Bill to Restrain Abuse of Gov't Forfeiture in Pennsylvania Gets Gutted by Prosecutors
Senate sponsor on removal of conviction requirement: 'They want the money.'
Don't expect misuse of Pennsylvania's civil asset forfeiture to be restrained all that much under a reform bill making its way through the state legislature. Strong legislation to try to eliminate the worst of the abuses by police and prosecutors has been gutted in order to pass. There will still be some reform, but they're going to be modest and likely easily bypassed.
Pennsylvania has some of the worst civil asset forfeiture laws in the country when it comes to protecting the property rights and due process rights of citizens. Civil asset forfeiture is the process by which police and prosecutors seize and attempt to keep the property of people suspected of crimes. The word "suspected" matters. Because this is a "civil" process, people do not actually have to be convicted of crimes (or even charged!) in order to risk losing their property.
The twisted incentives created by this civil process leave it wide open for abuse, and the property-protecting activists of the Institute for Justice has been fighting for reforms. Pennsylvania has been one of their targets. They filed a class action lawsuit against the city of Philadelphia prompted by the case of a couple who risked losing their home to the city because their son was caught allegedly selling $40 worth of drugs. From IJ's analysis, law enforcement agencies and prosecutors in the state have raked in more than $150 million over 13 years.
Senate Bill 869 was an attempt to significantly reform this forfeiture process. Two of the proposed changes would have been huge deals. The first would have required criminal convictions in order to attempt to seize and keep somebody's property. That would essentially eliminate the "civil" part of civil asset forfeiture. The second major change would have required the money seized to go through a government general fund rather directly into the budgets of police or county attorneys' offices. This would have eliminated a significant incentive that encourages law enforcement to seize whatever they can. It also, incidentally, would have stopped local law enforcement from bypassing state restrictions by turning to the Department of Justice's asset forfeiture "Equitable Sharing" program. Law enforcement agencies can partner up with the DOJ for raids and then funnel the forfeitures through the federal program rather than the state, which also allows them to bypass tougher rules the state would apply. But the federal program requires that law enforcement agencies have their own funds to accept the money. The change to sending the money to the general fund would keep local police from bypassing state rules and running to the feds.

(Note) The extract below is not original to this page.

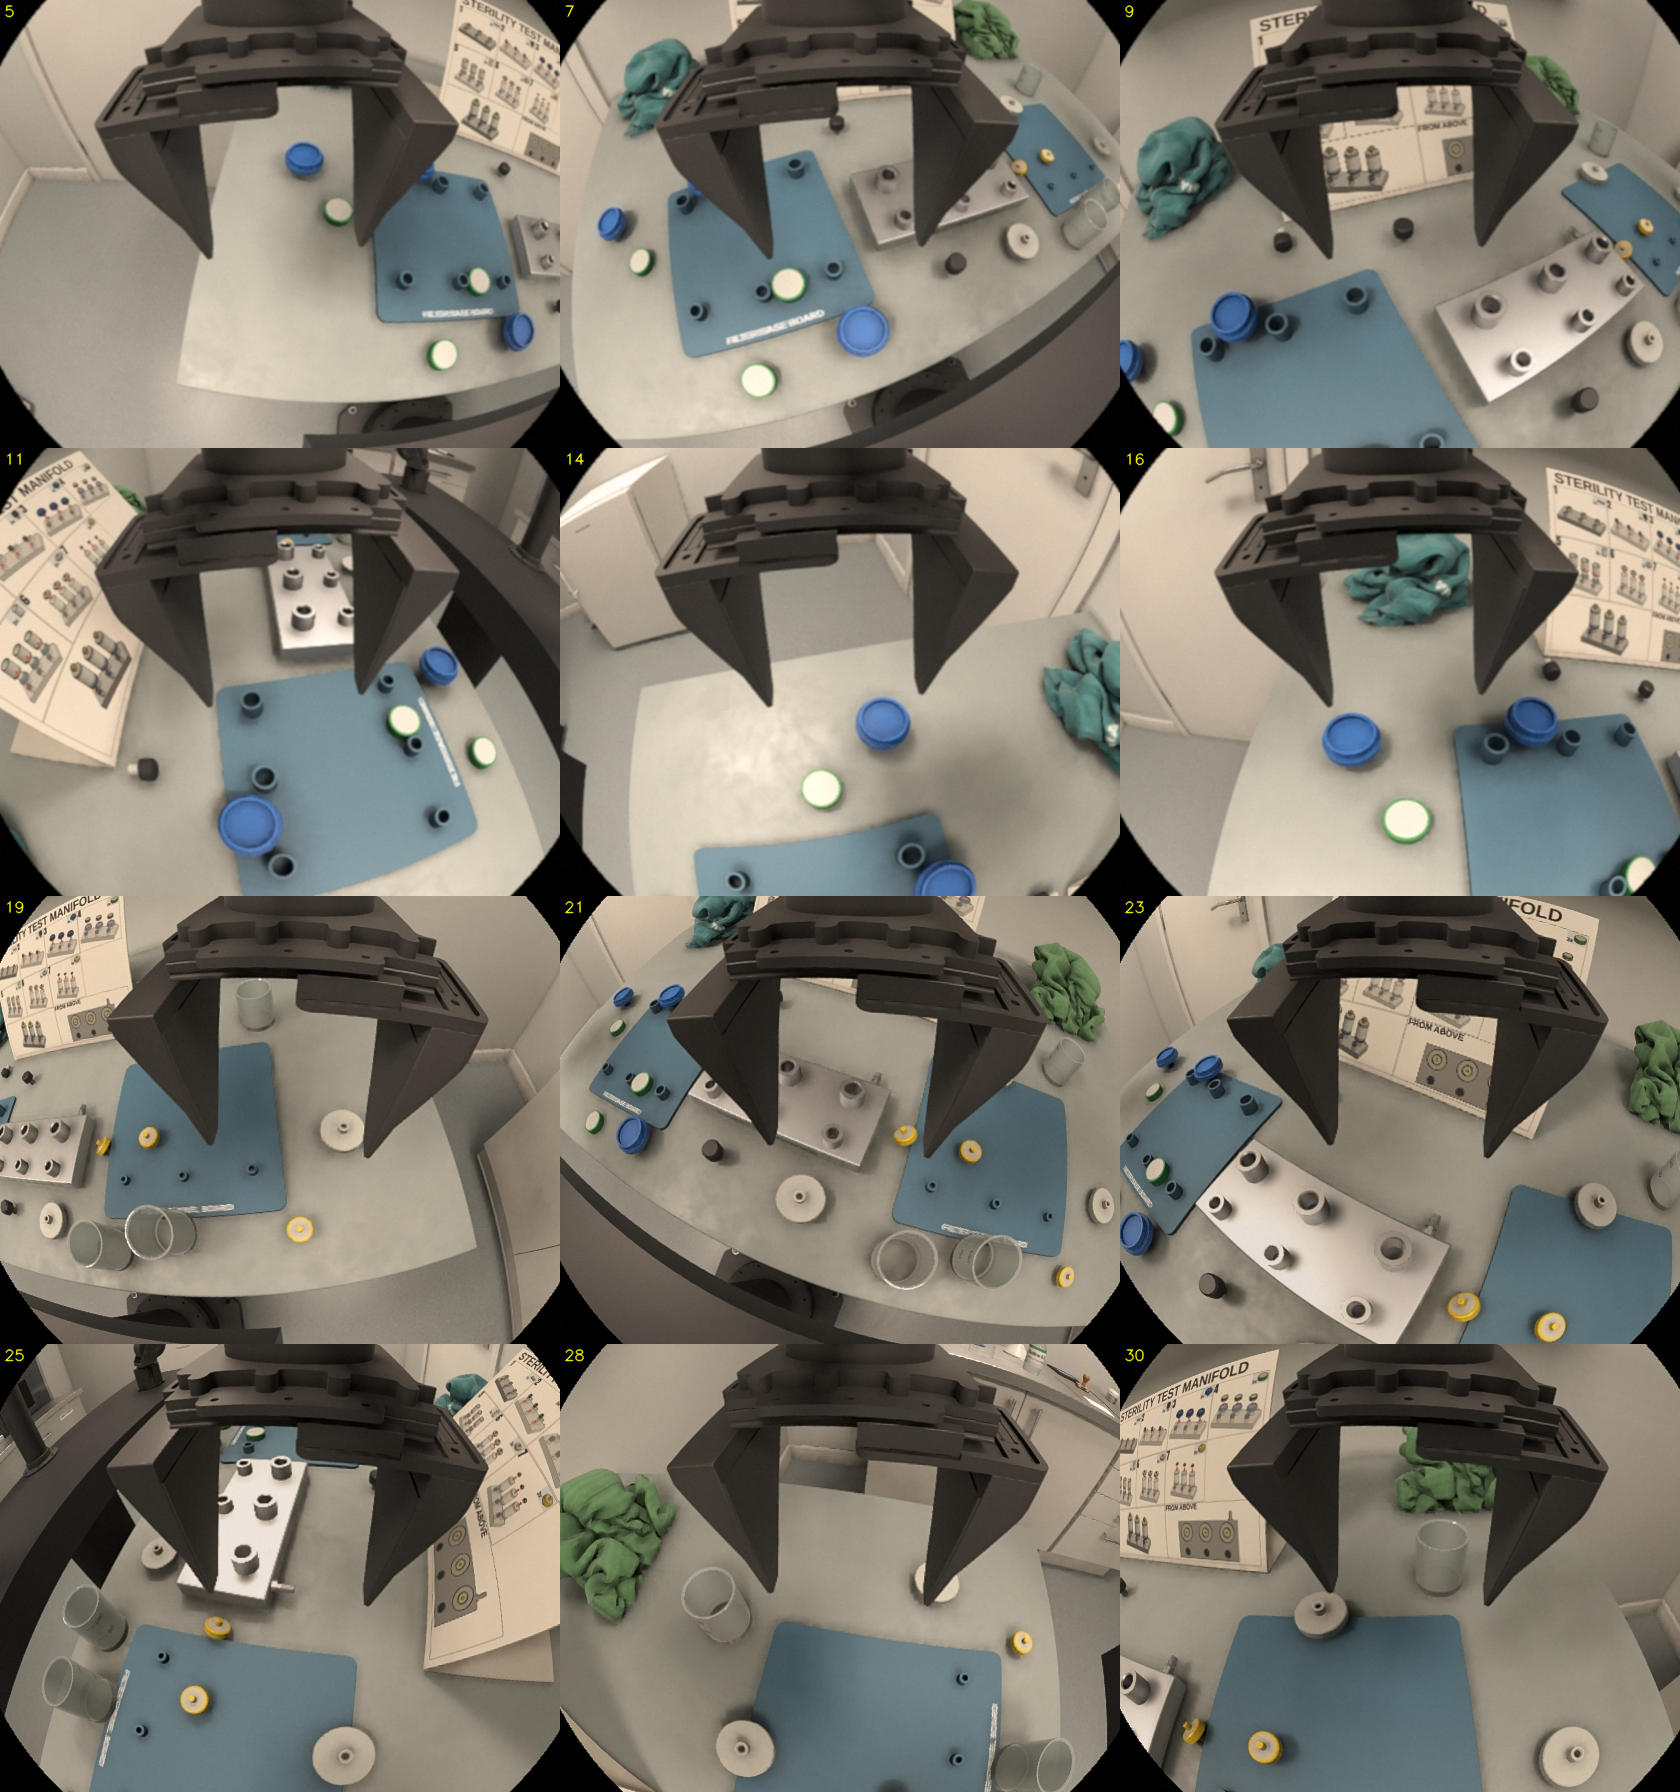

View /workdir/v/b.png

But those two reforms are gone now. David Gambacorta of Philadelphia Magazine researched and discovered that the state's District Attorneys Association pressured legislators to pull back on those two components. Of course, those two were the components that were most important to preventing abuse.
But there's still reform in the legislation and it's not completely worthless. The bill will increase the standard of proof to "clear and convincing evidence" that the property or money being seized is connected to a crime. That's one step below the amount of evidence required to convict somebody of a crime. And it will increase reporting requirements by law enforcement agencies and counties and also make it easier for citizens to find out how to attempt to get their stuff back.
Still, IJ thinks that reporting requirement is not nearly enough and is hoping the House will give SB 869 some teeth back:
Even if the bill becomes law, it will not require reports to identify seized and forfeited assets, detail whether a seizure was challenged, record whether a suspect was convicted, or describe how property was disposed of (e.g. returned to an owner, sold, destroyed or retained by police). Reporting such details would shine a light on this source of secretive government funding.
Moreover, current reports are accessible only under the Commonwealth's time-consuming Right-to-Know Law, and the attorney general can make documents inaccessible to open records requests.
This means lawmakers are not getting vital information. In coming years, they must revisit whether a person acquitted of a crime should forfeit property and whether law enforcement should continue to fund operations using forfeiture proceeds. Policy debates must be based on facts—not conjecture. The best fix is to adopt a central tracking system and public website and to require agencies to post all seizures, forfeitures and uses of proceeds.